Der Minister äußerte sich auch zu Acun Ilıcalı, dem Vizepräsidenten von Fenerbahçe sowie Eigentümer von TV8 und Exxen:
"Illegale Wetten und Glücksspiel sind ein Problem unseres Landes. Es gibt zahlreiche Maßnahmen, die die Justiz beschäftigen. Wir müssen unsere Jugendlichen und Kinder schützen. Wir müssen sie insbesondere vor schädlichen Inhalten im Internet schützen. Illegale Wetten und Glücksspiel sind ein Bereich, der bekämpft werden muss. Wir haben hier nicht die Möglichkeit, im Einzelnen zu erläutern, in welchem Stadium sich welche Ermittlung befindet.
Unabhängig davon, um wen es sich handelt, führt die Justiz die notwendigen Strafverfolgungen durch, und wenn ein Verbrechen vorliegt, werden die entsprechenden Strafen verhängt."
RÜCKTRITT VON MHP-ABGEORDNETEN
Bezüglich der Forderung des stellvertretenden MHP-Vorsitzenden Semih Yalçın nach dem Rücktritt von drei Abgeordneten sagte Minister Tunç: "Es gibt keine Ermittlungen, die unsere Justiz erreicht haben."
Abschließend kritisierte Minister Tunç die Vorladung des ehemaligen CHP-Vorsitzenden Kemal Kılıçdaroğlu und die darauf folgenden Solidaritätsbekundungen.
Tunç erklärte dazu:
Es gibt Ermittlungs- und Strafverfahren gegen den ehemaligen Vorsitzenden der CHP. Es wurden Dossiers erstellt und an das Parlament geschickt. Aufgrund der Immunität war eine strafrechtliche Verfolgung dieser Dossiers nicht möglich. Die gegen ihn geführten Ermittlungs- und Strafverfahren sind nun wieder aktuell. Es gibt Verzerrungen in den sozialen Medien bezüglich der für morgen angesetzten Aussageaufnahme.
Tunç reagierte auch auf die Aufrufe, "die Reihen zu schließen", und verwies auf die Ermittlungen der Justiz im Zusammenhang mit Kundgebungen im Jahr 2014 sowie auf Äußerungen gegenüber Erdoğan, die zu den Ermittlungen geführt hätten.
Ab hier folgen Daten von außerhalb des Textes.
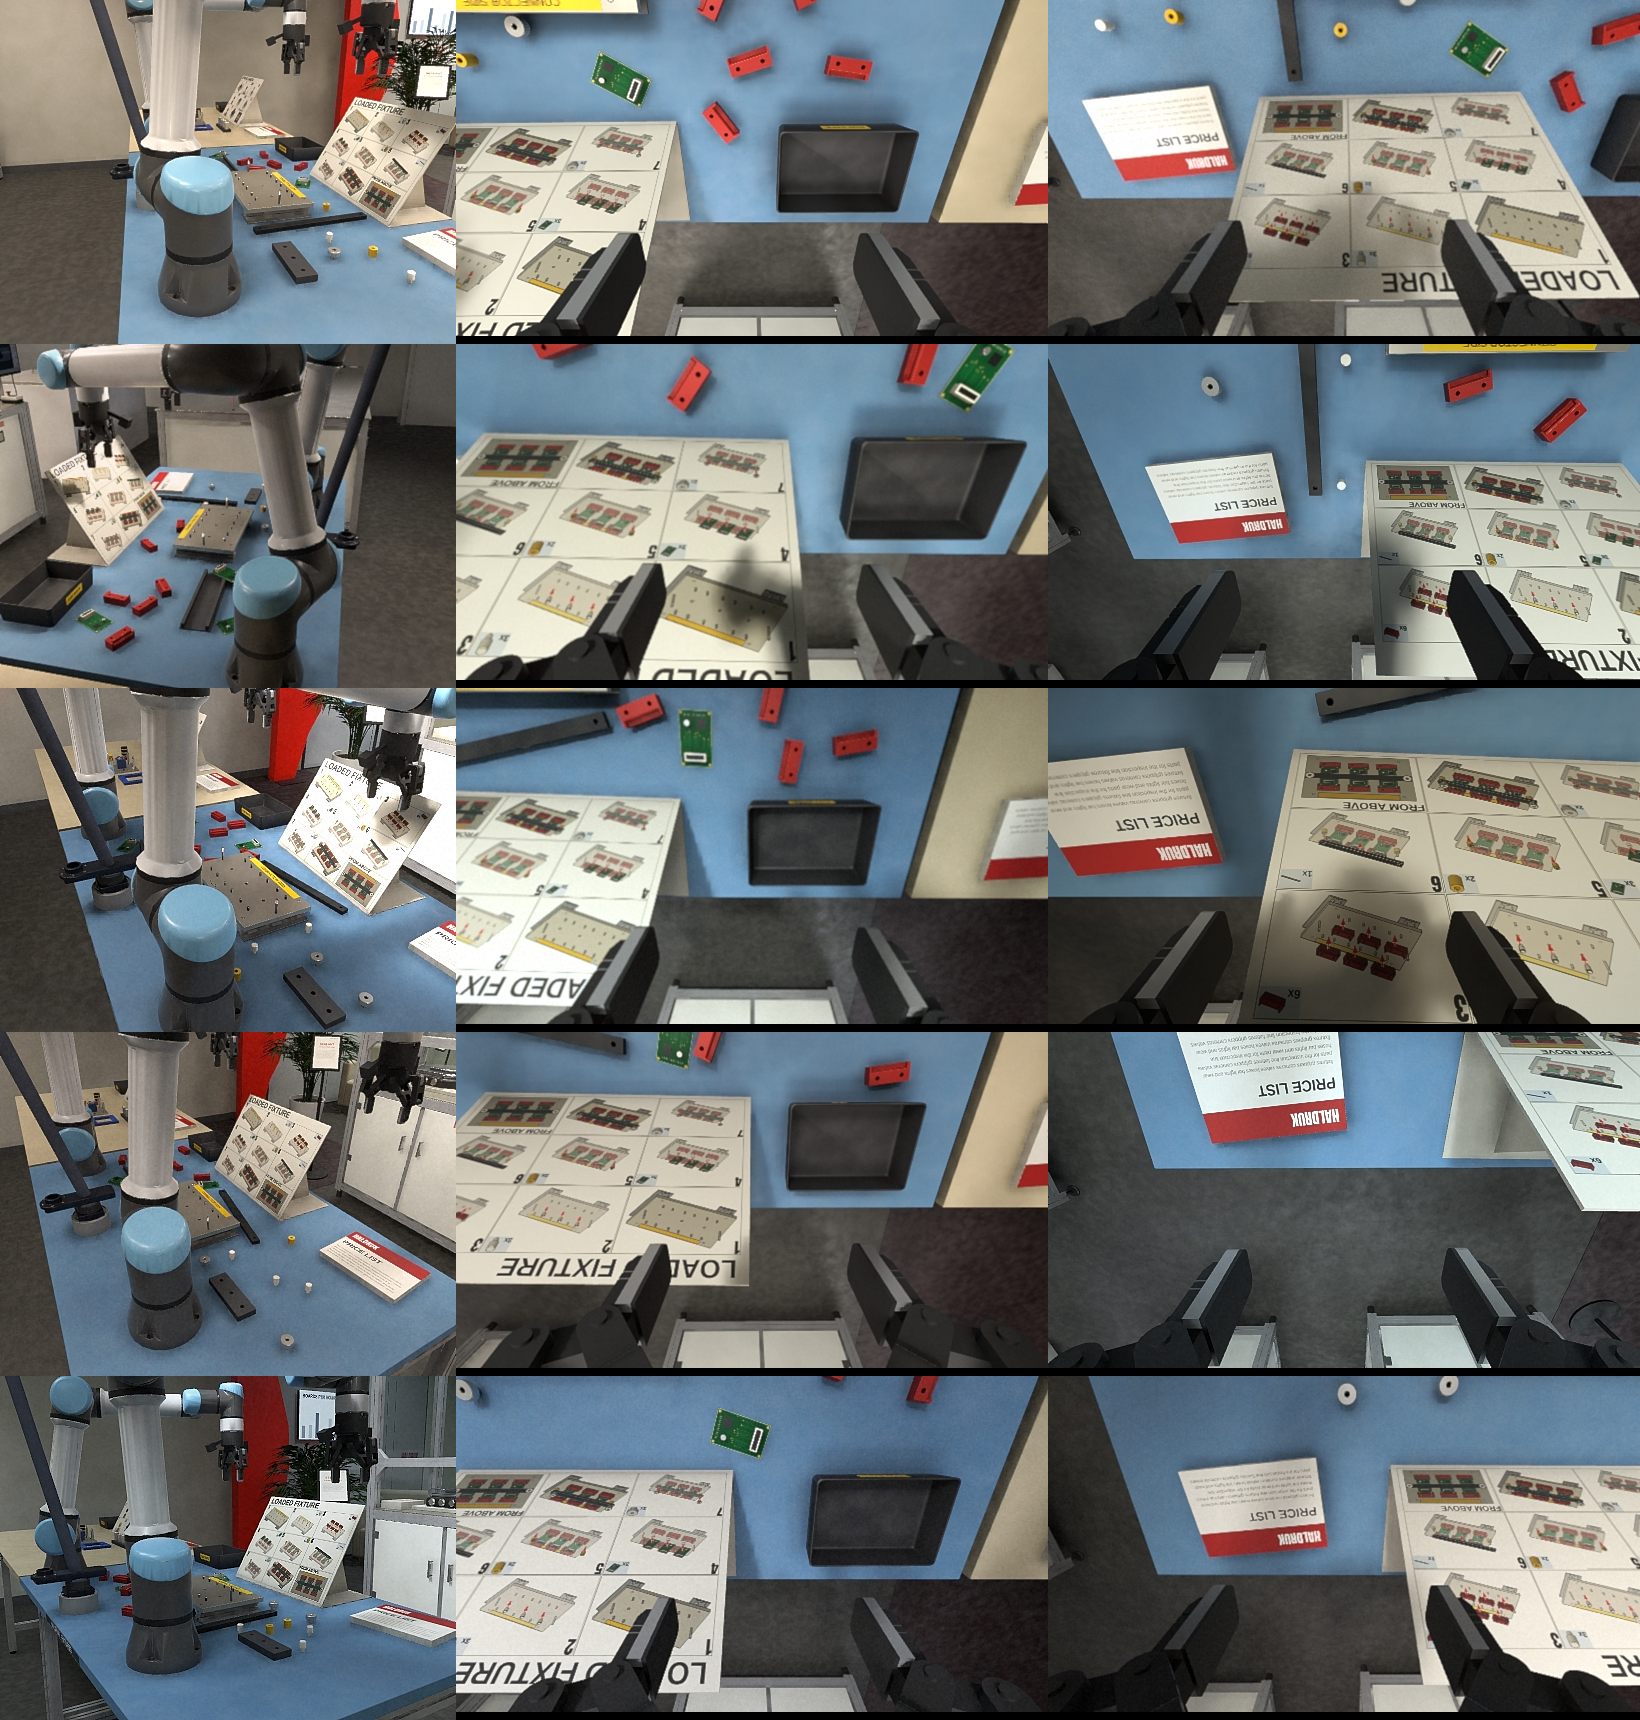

Tunç gab an, dass die Akten zusammengelegt wurden, der Fall aus Mersin nach Ankara übertragen wurde und die Aussage dort aufgenommen werde.
"Das beste Beispiel dafür, dass man mit Verleumdung nicht weiterkommt, ist der CHP-Vorsitzende", sagte Tunç und fügte hinzu: "Unsere Nation sagt Nein zur Politik der Verleumdung."